More than 30 years ago, a flex circuit manufacturer in New England developed bendable circuits and modified the standard technology for flex circuits. A plastic resin was introduced as a base layer for copper foil laminates. The laminates were chemically etched to generate copper circuits, and these circuits could be bent to form 3D wiring. Unfortunately, the base material was not stiff enough, so 3D circuits were eliminated in many applications.
Almost the same time 30 years ago, the basic concept for molded interconnect device (MID) circuits was created to build 3D circuits on plastic parts. The process of creating 3D components was already established through molding or injection using traditional plastic resins. Component manufacturers found it difficult to generate electronic circuits on plastic components. They tried with newer technologies (metalizing and laser scribing) but were unsuccessful due to the limited capabilities of these technologies.

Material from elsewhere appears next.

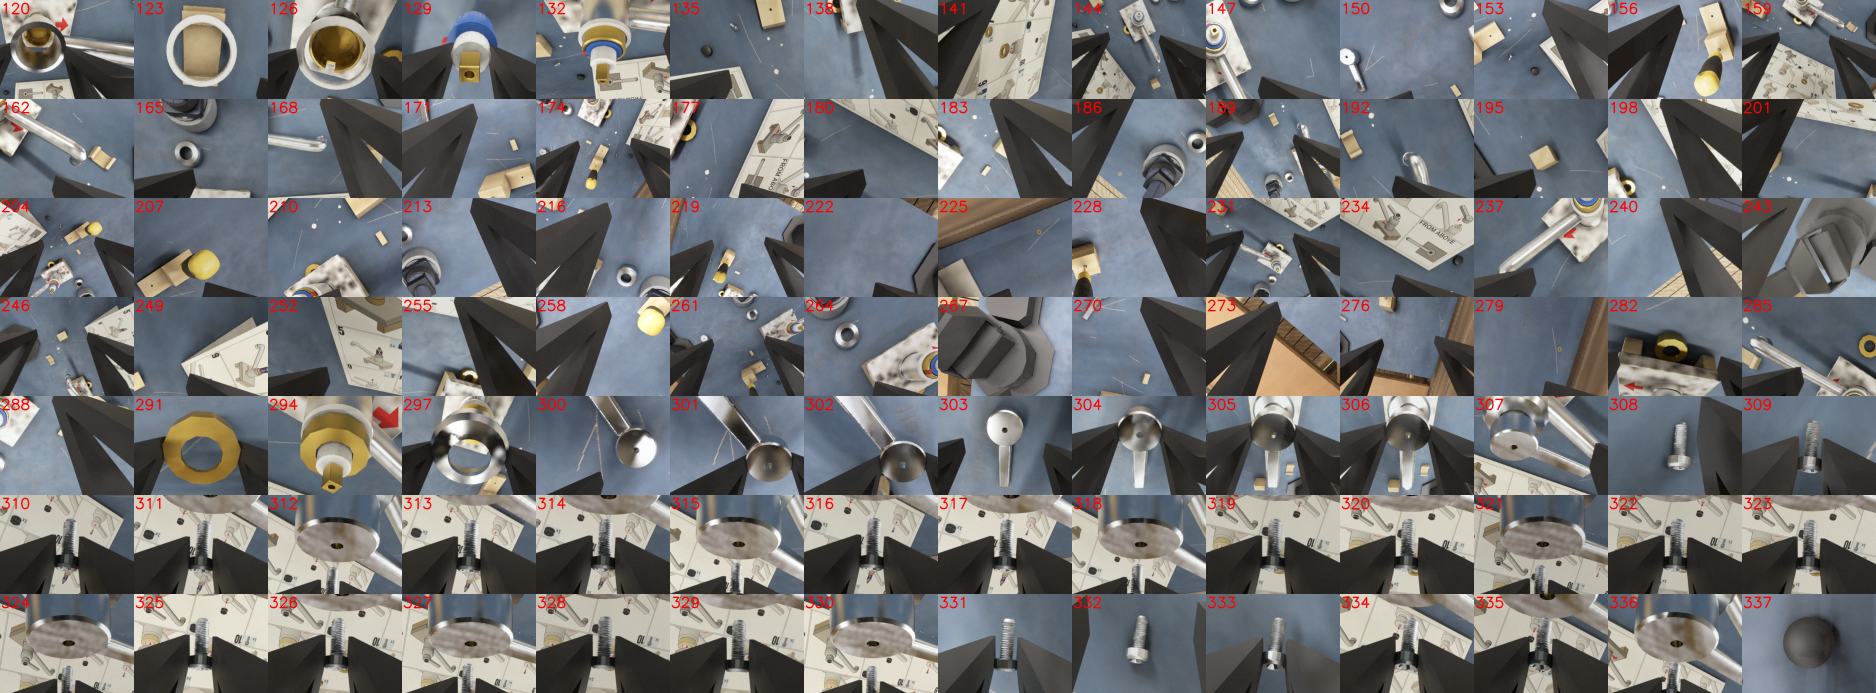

An easy solution came to light using silver ink printing for thick-film circuit technology. It looks like a Columbus egg. The process is very simple (Figure 1). Silver-based conductive ink is screen-printed on a thermoplastic sheet to create electronic circuits. Single-layer circuits are easy to make. Double-layer and multilayer circuits are practical as they are made on a film base substrate with via holes. Through-holes are easy to make using a traditional thick film process. The baking temperature should be relatively low to generate a higher yield. Appropriate ink materials are selected for the thermal process. The second step of the process is to place the work in a die set after pre-heating. A vacuumed forming could make a better shape for the thicker substrates. We are successful using PET sheets, PEN films, acrylic sheets, polycarbonate sheets, and more. There may be additional plastic resins available.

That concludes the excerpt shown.